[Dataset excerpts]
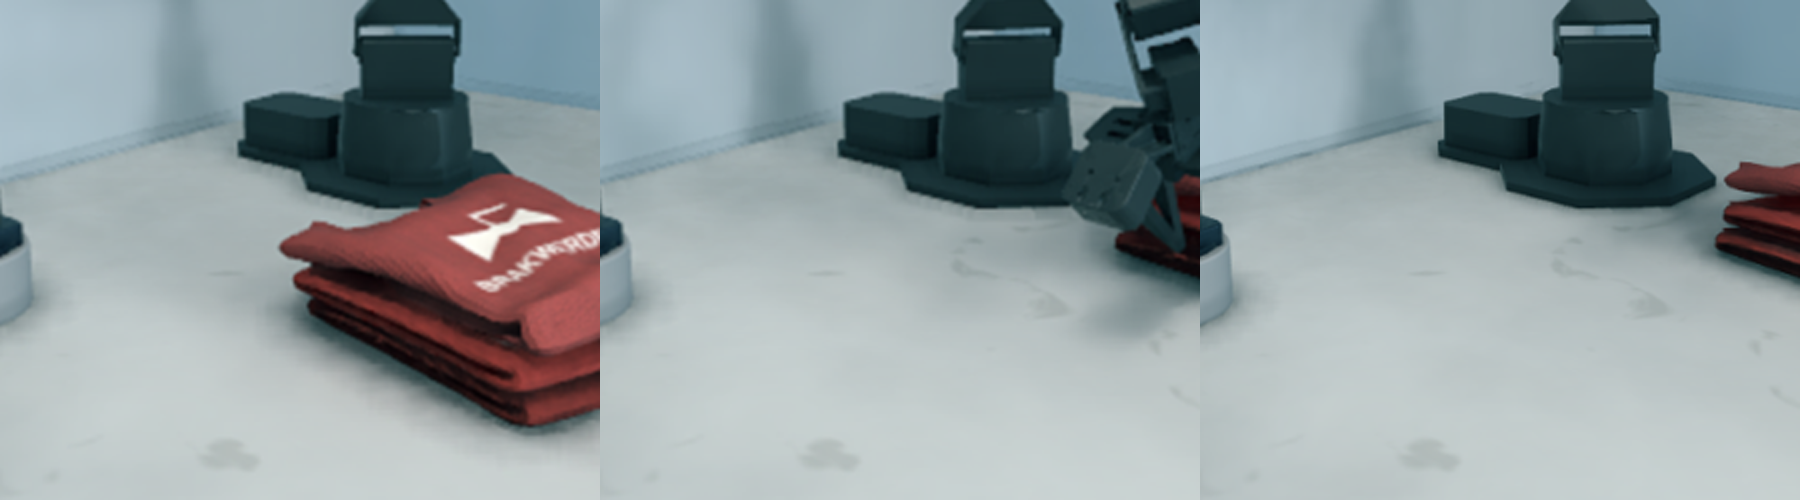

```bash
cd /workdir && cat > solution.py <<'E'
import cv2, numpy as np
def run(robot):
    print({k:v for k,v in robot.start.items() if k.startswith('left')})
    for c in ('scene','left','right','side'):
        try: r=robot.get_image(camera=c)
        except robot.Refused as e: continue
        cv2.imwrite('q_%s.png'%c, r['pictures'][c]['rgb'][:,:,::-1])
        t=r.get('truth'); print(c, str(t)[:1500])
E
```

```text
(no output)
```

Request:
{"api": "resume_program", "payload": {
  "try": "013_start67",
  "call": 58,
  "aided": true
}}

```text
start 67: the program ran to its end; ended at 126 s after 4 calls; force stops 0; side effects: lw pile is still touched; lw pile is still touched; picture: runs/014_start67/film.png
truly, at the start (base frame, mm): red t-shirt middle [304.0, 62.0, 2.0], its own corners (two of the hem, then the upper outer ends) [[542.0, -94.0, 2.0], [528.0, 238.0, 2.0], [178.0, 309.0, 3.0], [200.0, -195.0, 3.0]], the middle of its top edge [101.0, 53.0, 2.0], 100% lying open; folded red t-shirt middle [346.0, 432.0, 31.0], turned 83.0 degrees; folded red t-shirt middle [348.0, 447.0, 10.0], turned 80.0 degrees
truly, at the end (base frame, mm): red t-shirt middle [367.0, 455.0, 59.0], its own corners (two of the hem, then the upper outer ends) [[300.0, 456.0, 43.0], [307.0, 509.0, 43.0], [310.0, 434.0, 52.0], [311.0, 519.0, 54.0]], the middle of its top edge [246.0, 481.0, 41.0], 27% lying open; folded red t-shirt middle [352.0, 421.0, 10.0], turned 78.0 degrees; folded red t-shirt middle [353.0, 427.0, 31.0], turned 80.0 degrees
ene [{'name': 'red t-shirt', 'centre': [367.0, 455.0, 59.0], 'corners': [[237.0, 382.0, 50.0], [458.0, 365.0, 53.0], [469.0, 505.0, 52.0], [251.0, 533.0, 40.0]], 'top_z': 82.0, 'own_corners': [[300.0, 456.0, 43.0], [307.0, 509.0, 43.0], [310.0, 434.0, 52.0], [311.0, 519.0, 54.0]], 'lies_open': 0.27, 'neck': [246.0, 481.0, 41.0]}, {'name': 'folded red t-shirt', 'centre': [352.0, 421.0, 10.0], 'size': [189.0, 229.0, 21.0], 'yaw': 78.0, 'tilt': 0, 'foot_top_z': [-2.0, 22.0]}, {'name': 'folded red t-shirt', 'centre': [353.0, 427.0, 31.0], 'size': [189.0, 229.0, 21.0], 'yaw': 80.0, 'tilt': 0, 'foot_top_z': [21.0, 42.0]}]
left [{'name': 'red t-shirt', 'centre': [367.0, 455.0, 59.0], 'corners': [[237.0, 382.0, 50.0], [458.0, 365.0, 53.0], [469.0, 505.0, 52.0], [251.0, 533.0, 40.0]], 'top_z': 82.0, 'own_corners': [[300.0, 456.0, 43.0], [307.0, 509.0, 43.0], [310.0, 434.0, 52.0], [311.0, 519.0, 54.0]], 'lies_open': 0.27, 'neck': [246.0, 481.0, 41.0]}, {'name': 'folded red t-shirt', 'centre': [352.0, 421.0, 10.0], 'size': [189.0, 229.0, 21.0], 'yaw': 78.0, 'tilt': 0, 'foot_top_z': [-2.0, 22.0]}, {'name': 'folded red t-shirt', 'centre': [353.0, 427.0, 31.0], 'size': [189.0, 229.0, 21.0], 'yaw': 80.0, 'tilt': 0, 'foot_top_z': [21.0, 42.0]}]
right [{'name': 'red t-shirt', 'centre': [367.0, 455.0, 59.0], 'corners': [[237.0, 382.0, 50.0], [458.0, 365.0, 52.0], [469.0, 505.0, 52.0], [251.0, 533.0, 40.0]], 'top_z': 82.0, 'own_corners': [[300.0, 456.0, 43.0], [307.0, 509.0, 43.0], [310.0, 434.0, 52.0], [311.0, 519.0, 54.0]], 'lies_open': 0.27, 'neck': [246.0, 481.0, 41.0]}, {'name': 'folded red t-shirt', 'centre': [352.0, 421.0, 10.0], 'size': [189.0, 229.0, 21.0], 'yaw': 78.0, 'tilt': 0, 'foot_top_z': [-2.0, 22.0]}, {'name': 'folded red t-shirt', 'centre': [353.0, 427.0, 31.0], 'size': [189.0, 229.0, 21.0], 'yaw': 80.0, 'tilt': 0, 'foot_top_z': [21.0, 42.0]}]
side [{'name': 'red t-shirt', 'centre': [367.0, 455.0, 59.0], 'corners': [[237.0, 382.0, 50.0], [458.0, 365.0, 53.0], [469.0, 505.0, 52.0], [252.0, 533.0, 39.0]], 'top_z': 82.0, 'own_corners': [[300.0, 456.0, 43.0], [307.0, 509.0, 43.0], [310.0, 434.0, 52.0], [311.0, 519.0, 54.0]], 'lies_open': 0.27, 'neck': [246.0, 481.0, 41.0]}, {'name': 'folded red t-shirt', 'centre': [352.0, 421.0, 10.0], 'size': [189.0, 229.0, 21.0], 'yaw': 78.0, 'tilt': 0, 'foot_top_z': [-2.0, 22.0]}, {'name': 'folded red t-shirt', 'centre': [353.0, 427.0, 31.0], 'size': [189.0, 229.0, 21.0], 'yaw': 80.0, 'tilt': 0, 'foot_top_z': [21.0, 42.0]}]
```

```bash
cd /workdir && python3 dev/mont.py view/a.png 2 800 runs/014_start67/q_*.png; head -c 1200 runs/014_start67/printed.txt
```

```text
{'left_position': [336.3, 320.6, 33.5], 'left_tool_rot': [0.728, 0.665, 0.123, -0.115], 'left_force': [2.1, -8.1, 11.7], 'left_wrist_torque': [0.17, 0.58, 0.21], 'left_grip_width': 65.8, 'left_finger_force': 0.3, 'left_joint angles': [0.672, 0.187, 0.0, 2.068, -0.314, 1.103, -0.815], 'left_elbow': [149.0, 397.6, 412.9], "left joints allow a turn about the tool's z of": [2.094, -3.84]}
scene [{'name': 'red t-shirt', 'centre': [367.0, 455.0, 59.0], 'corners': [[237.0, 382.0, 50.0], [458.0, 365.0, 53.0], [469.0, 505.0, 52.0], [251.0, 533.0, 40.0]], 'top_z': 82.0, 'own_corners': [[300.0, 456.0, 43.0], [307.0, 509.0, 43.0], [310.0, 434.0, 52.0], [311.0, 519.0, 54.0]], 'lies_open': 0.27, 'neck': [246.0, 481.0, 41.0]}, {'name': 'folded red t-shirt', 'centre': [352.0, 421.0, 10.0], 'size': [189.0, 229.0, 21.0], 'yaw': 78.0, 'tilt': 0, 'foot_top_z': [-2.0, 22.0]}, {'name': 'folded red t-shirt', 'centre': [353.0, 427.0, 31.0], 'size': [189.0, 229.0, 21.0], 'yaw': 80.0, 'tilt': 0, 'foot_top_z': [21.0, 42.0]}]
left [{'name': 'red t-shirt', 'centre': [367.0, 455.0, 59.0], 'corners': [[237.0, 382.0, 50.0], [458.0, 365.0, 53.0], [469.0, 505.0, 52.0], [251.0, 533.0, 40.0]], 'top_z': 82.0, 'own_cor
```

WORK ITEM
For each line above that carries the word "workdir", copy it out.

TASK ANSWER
cd /workdir && cat > solution.py <<'E'
cd /workdir && python3 dev/mont.py view/a.png 2 800 runs/014_start67/q_*.png; head -c 1200 runs/014_start67/printed.txt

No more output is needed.